Within the past month, the United Nations’ Intergovernmental Panel on Climate Change (IPCC) has issued two reports that, taken together, make clear just how fast the earth’s climate is changing as a result of human conduct and that the consequences of that conduct will, unless arrested immediately, be severe on every continent, including North America. The two reports, issued by the IPCC Working Groups II and III on March 31 and April 11, respectively, identify the precise human conduct primarily responsible for climate change and the actions, and their timing, necessary to avoid the most severe consequences for human civilization.1 Whether the nations of the world, including our own, will take those actions in the time remaining depends on their elected, appointed or self-appointed leaders, but the reports make indisputably clear that those most affected by the continuing failure of nations to act will be our children, their children and grandchildren and anyone else living in a superheated world in the year 2100 and beyond.

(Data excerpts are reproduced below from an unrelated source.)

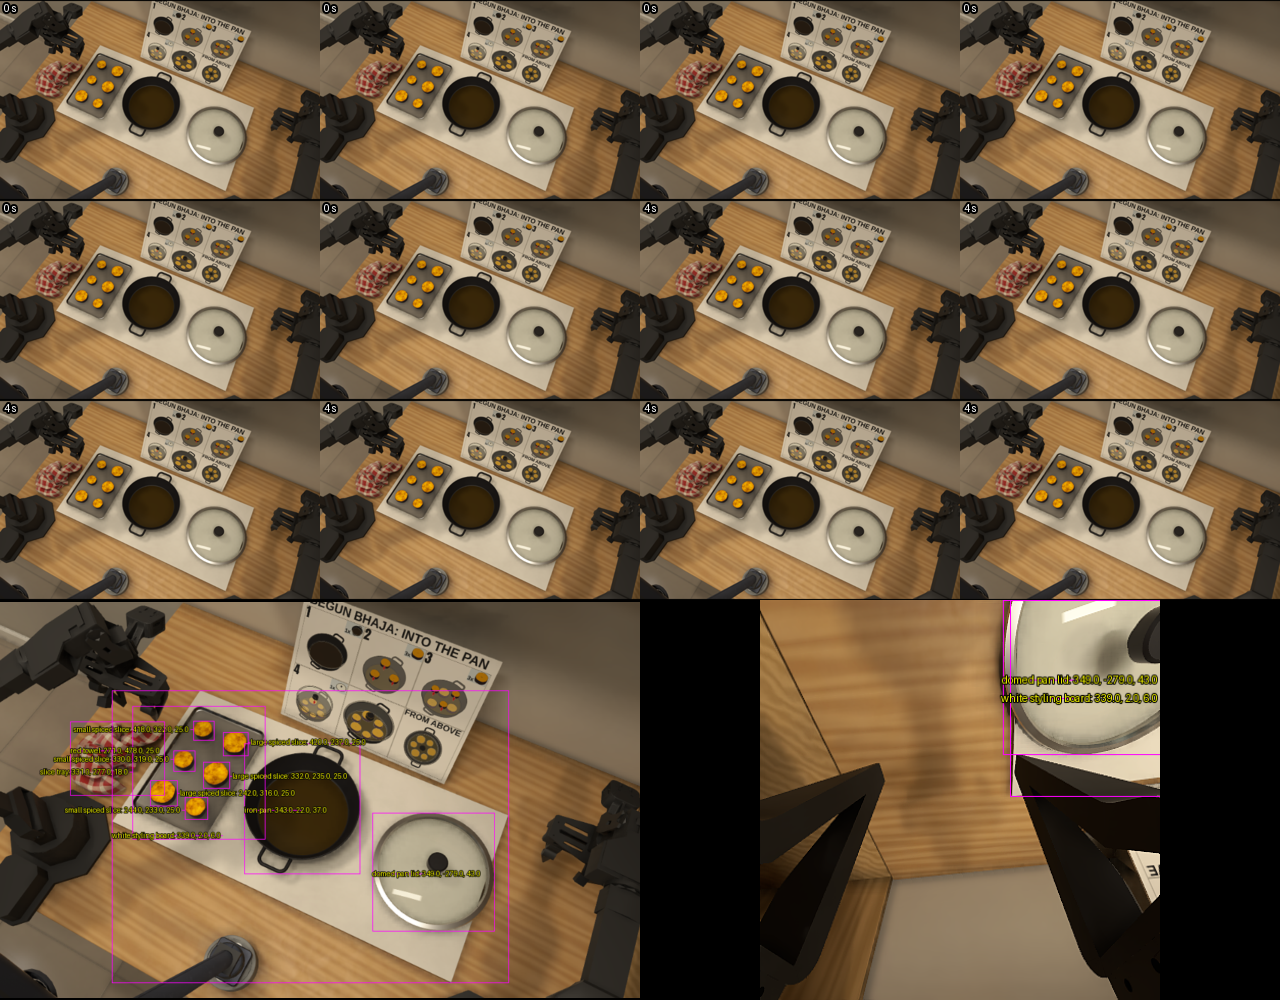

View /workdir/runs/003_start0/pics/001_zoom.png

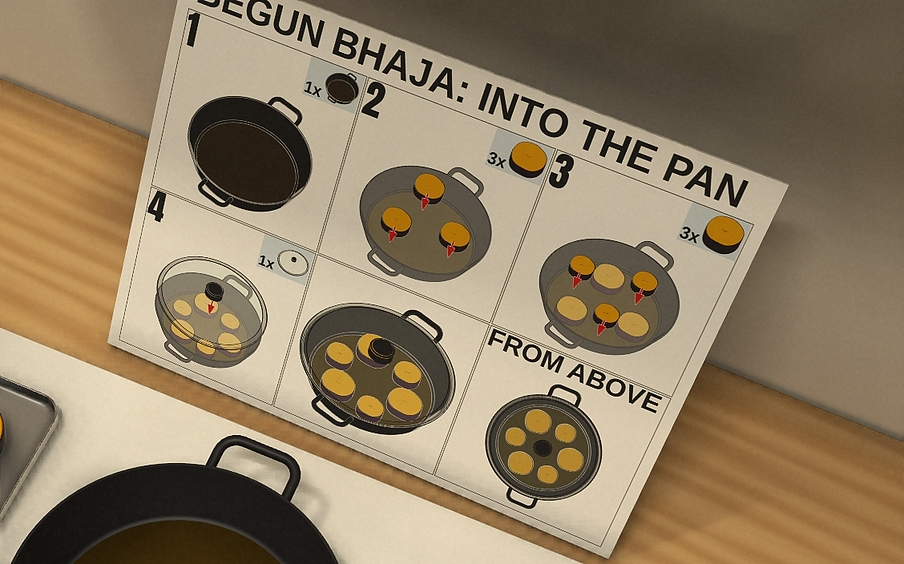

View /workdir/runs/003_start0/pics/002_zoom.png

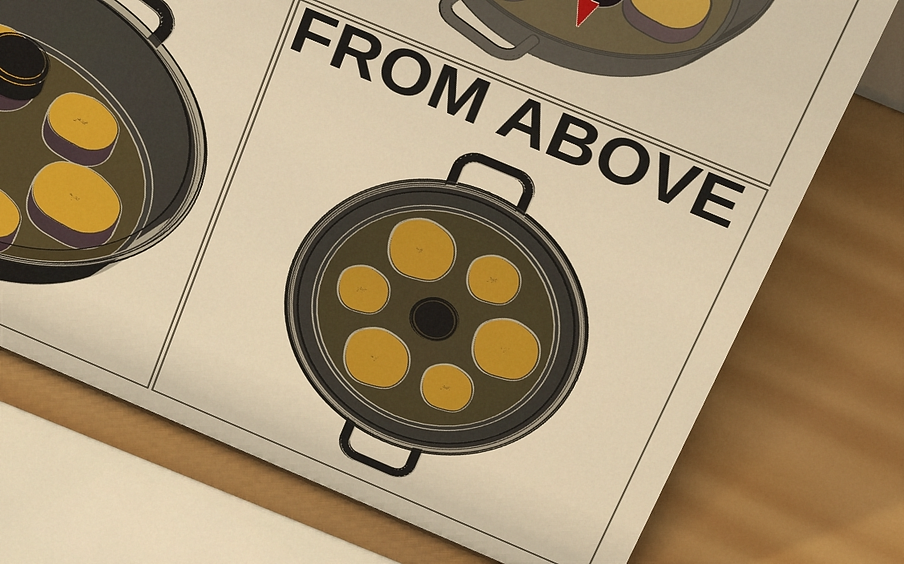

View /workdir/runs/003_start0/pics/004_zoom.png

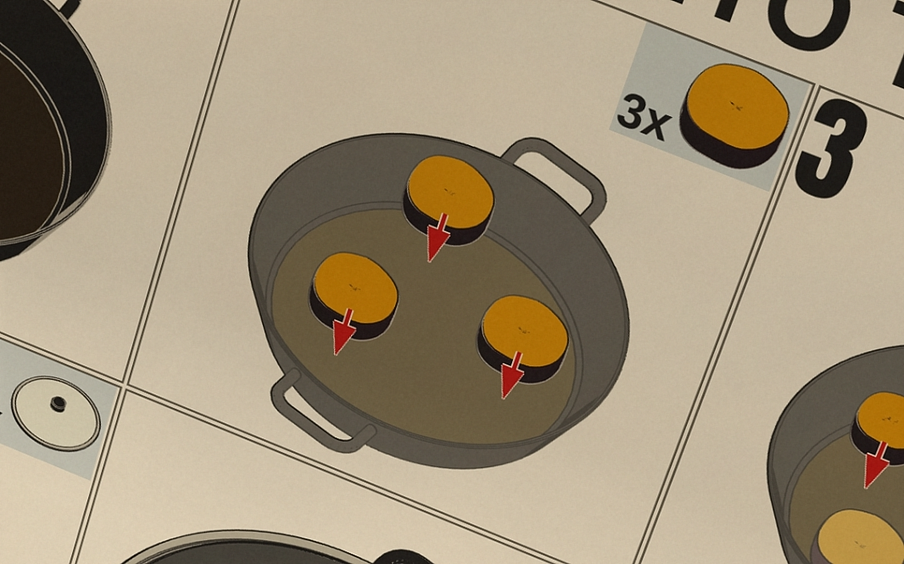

IPCC Temperature Projections

Just how superheated the Earth could become by 2100 will surprise all but the closest followers of climate science. The March 31 (Working Group II) report indicates that there was an average increase in global temperature (over land and oceans) of about .85 degrees Celsius (C)—about 1.3 degrees Fahrenheit (F)—between 1880 and 2012. This increase has not been spread evenly, and future increases are expected to vary by region, as well as by the actions the world takes to reduce greenhouse gas (GHG) emissions.